Wednesday, April 18, 2007

The Shield of Indifference

We are bombarded with admonitions to care and care some more and indeed those words have their merit. Caring is an essential component of civilization.


If we are to be effective, however, we have to be willing to use indifference as a shield. If indifference is not employed, we'll be overwhelmed by our feelings and manipulated by scoundrels.


It has been noted many times that the side that cares the least controls. A military that cannot take casualties and keep moving toward its goal is at a disadvantage to barbaric groups that can. The executive or manager who invests too much caring in a project is at the emotional mercy of those who would damage or destroy that project without even a blink. The person who feels compelled to stay at a negotiation table is weaker than the person who is willing to walk away.

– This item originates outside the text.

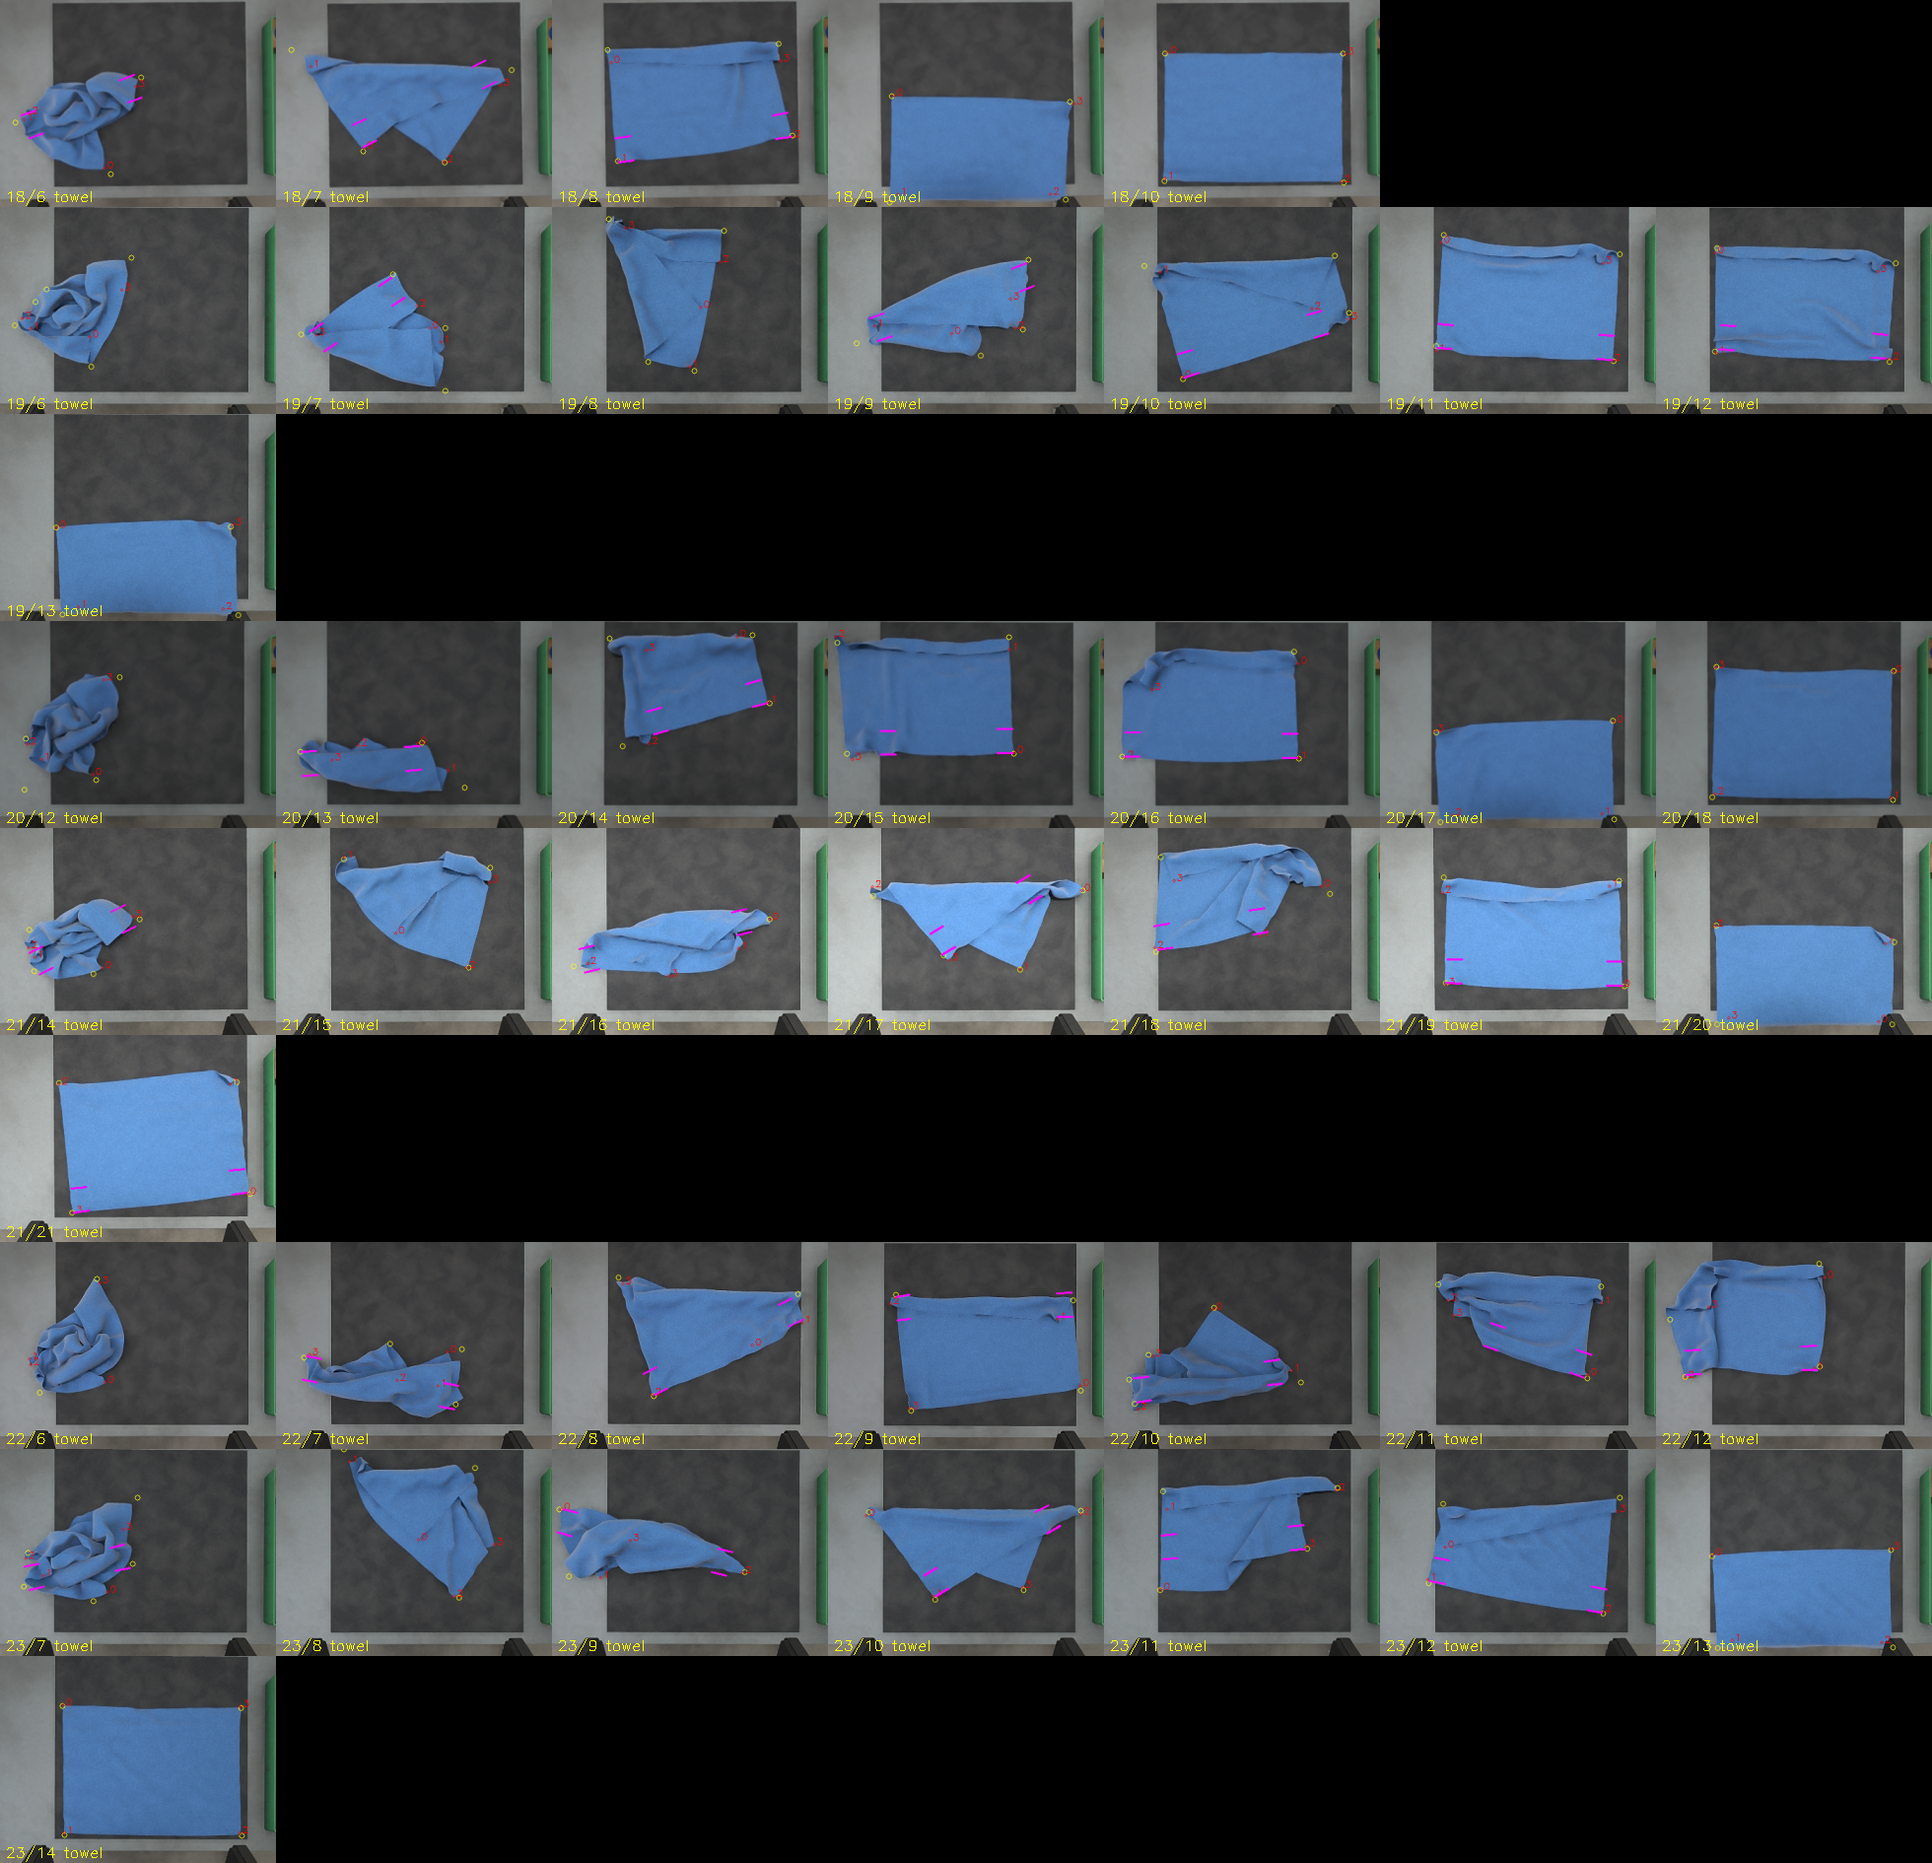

Criminals, bullies, and jerks often rely on other people playing by the rules of caring. We don't want to be rude. We want to assume that the other side is reasonable. We hope that everyone will desire the virtue of decent treatment. And when those thoughts come up against a predator, they can make us far more vulnerable than need be.


Gavin de Becker, the security consultant who has written on the benefits of fear, has a marvelous line: "'No' is a complete sentence." No further explanation is required. No justification needs to be offered. Just "No."


He's noting that there are times when you simply state your position and walk on because the other side is all too willing to use politeness and manners - your caring nature - as weapons against you.